Мы кое-как выбрались под брызги дождя на деревянный пирс, я накинула на русского кусок полиэтиленовой пленки, который нашла в багажнике, и мы побрели к скалам. Поднявшись не без застреваний и соскальзываний наверх, я и спасенный мною прошли в дом, где расторопный Ромео успел зажечь камин, а вернувшаяся с базара еще до дождя Вера приготовила пасту с креветками, а также специально для изможденного пловца согрела вина.

Никто ни о чем не спрашивал. Такие уж у меня слуги.

Я сама поставила на плиту чайник и отпустила их.

---

- Как мне вас благодарить, уважаемая?..

Владимир смотрел преданно и отважно. Он был готов на все. Но была ли готова я?

Незнакомец сидел после легкого обеда на мягкой софе перед столиком красного дерева, завернутый в покрывало и разомлевший от каминного жара. Волосы и борода его совсем высохли и напоминали цветом старую солому, а лицо раскраснелось. Он мне нравился. Чистый и благородный.

Я не ответила, презрительно поморщилась.

Владимир прикрыл глаза и отпил глоток горячего вина. Он покосился на стул, где висела любезно оставленная Ромео для него рубашка. Садовник поделился ею из своих запасов. Мужчине явно хотелось поскорее уйти. Ему было не по себе. Он был испуган!

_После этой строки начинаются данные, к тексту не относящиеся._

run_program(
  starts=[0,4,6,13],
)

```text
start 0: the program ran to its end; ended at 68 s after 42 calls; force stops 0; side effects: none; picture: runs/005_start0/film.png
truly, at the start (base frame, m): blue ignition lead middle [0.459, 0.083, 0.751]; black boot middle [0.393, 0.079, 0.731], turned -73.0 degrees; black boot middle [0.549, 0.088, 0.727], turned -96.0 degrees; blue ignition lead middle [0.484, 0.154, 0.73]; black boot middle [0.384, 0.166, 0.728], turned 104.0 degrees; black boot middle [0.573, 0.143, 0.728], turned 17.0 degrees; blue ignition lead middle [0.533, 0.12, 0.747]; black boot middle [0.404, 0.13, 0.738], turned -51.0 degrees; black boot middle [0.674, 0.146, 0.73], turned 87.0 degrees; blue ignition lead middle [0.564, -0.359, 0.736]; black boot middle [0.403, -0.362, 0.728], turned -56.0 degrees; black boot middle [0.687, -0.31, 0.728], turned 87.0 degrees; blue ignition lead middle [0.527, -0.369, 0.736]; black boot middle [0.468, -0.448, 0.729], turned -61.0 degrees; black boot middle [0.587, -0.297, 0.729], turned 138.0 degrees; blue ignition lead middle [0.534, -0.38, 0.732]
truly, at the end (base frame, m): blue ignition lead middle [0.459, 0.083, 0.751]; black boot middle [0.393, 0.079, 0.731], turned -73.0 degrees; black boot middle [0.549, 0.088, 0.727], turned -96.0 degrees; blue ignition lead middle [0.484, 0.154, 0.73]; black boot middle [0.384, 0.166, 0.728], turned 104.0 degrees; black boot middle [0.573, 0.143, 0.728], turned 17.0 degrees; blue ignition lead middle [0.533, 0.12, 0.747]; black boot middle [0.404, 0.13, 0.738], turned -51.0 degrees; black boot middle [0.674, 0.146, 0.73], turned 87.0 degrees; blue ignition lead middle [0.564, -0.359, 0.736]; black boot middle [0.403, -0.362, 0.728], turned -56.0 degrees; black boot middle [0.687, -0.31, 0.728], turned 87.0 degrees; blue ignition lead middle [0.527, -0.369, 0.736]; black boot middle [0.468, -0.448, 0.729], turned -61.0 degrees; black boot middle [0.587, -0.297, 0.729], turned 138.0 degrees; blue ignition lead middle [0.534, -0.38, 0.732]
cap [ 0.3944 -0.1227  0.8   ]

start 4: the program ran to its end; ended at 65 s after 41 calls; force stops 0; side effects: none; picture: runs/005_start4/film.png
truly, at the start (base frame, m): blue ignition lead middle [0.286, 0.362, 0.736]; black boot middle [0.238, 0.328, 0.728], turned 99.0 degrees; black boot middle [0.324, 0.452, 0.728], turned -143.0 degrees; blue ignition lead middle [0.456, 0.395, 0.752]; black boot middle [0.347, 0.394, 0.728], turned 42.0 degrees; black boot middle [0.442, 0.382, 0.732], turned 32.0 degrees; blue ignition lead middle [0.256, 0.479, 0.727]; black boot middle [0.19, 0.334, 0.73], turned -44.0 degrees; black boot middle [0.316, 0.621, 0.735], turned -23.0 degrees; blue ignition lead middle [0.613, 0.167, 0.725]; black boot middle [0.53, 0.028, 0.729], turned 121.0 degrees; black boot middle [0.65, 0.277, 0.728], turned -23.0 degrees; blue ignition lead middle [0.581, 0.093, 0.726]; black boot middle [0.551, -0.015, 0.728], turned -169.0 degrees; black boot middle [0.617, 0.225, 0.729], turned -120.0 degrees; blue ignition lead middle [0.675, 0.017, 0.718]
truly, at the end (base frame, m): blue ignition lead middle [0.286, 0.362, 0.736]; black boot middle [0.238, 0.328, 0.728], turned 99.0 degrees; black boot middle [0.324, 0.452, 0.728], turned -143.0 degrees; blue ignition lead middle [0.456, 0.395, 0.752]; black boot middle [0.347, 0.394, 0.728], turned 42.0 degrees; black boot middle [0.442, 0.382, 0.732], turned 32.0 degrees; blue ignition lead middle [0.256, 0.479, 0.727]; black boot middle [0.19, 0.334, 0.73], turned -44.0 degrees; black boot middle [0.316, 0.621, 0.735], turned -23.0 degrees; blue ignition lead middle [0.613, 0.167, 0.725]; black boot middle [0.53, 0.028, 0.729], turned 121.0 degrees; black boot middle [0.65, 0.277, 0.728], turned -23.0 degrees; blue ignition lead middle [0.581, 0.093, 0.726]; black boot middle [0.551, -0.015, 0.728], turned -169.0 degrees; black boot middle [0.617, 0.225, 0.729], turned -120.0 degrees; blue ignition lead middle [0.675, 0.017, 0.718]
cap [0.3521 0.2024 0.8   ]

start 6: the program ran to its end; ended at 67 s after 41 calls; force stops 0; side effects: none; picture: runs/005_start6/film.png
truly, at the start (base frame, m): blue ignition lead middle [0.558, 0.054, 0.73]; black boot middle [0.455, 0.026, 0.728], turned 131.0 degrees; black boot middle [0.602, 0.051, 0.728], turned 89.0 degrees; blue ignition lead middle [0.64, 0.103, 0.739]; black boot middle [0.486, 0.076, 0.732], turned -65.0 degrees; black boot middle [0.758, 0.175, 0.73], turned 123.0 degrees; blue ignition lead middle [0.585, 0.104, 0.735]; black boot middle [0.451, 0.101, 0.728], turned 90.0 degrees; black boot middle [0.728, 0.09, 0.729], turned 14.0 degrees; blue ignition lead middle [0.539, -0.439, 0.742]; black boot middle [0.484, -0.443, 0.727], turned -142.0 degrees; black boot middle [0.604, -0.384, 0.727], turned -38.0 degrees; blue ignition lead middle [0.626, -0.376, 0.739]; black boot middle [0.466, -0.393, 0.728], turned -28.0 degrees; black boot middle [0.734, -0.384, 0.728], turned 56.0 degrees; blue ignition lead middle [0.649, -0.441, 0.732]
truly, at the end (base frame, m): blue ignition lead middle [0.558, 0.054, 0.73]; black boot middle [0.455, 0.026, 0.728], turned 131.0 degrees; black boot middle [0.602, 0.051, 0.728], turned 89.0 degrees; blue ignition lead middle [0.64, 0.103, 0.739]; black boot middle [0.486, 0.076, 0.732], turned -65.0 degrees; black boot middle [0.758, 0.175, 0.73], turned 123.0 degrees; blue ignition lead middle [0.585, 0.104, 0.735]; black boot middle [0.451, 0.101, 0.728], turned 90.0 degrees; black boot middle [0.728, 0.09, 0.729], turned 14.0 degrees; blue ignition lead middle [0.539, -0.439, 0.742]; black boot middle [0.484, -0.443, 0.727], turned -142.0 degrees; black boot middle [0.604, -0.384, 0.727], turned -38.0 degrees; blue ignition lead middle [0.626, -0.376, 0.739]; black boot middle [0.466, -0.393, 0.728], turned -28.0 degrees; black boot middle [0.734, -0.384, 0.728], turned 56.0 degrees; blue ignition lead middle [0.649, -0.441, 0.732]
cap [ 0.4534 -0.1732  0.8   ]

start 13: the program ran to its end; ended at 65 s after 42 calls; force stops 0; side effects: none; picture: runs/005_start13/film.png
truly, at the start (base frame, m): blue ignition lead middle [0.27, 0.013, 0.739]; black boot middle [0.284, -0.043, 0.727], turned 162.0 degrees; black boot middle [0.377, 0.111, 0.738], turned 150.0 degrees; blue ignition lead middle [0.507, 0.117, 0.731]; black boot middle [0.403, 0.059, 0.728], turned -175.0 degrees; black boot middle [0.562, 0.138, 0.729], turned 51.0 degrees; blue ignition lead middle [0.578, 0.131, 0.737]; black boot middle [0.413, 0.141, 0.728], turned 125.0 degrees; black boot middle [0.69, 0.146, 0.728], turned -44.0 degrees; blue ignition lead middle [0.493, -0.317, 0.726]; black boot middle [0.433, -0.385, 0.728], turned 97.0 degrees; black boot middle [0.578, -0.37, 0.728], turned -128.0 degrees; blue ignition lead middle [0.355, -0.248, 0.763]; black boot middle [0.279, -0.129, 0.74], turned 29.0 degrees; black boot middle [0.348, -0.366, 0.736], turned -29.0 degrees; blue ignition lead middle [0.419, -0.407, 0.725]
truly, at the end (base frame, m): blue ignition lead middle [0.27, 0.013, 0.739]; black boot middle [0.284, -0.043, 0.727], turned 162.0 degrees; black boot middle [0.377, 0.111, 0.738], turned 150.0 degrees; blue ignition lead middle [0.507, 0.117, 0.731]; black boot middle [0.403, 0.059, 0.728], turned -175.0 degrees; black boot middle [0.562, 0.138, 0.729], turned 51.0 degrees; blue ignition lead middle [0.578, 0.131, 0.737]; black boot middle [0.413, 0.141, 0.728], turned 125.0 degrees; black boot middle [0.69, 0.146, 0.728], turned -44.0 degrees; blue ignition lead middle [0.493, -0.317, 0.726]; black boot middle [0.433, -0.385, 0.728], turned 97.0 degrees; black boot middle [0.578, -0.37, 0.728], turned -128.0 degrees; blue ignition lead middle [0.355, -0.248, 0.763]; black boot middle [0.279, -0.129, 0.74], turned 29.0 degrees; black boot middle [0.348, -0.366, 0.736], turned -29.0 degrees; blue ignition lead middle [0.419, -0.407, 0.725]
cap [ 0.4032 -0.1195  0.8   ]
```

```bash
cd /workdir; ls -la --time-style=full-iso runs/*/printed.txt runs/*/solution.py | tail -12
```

"Двусмысленная ситуация", - подумала я. Воздух кричит о сексе! Я его спасительница, и за это он обязан показать ко мне влечение, а он...

Я встала и прошлась к стойке бара, премерзко виляя бедрами. Все же я еще не совсем старуха. Фигура у меня хорошая, не оплывшая, как у Веры, халат атласный, белый, волосы густые, черные, длинные, без седины. Немного бледная и ненакрашенная, но лучше уж пусть сразу увидит, какая я на самом деле. Кошмар. Неужели я ему не нравлюсь?..

С другой стороны, он не одевается, не уходит. Слишком вежлив? Можно использовать его вежливость и завлечь в постель, а потом пусть убирается... И что я несу после пяти лет воздержания?

- Давайте еще вашего русского чаю попьем, - предложила я, а потом пойдете.

Мы выпили чаю, и Владимир стал сконфуженно одеваться.

"Вот черт, - подумала я, - красивый мужчина. Сейчас уйдет".

- Вы позволите, мне надо идти? - спросил Владимир. - У меня на пляже остались документы в брюках. Не хотелось бы их утратить.

- А вы вернетесь? - брякнула я.

- А вы этого хотите?

- Конечно!

- О, синьора! Я польщен! - красавец вдруг расплылся в улыбке. - Я уж подумал, что вам неприятно мое присутствие!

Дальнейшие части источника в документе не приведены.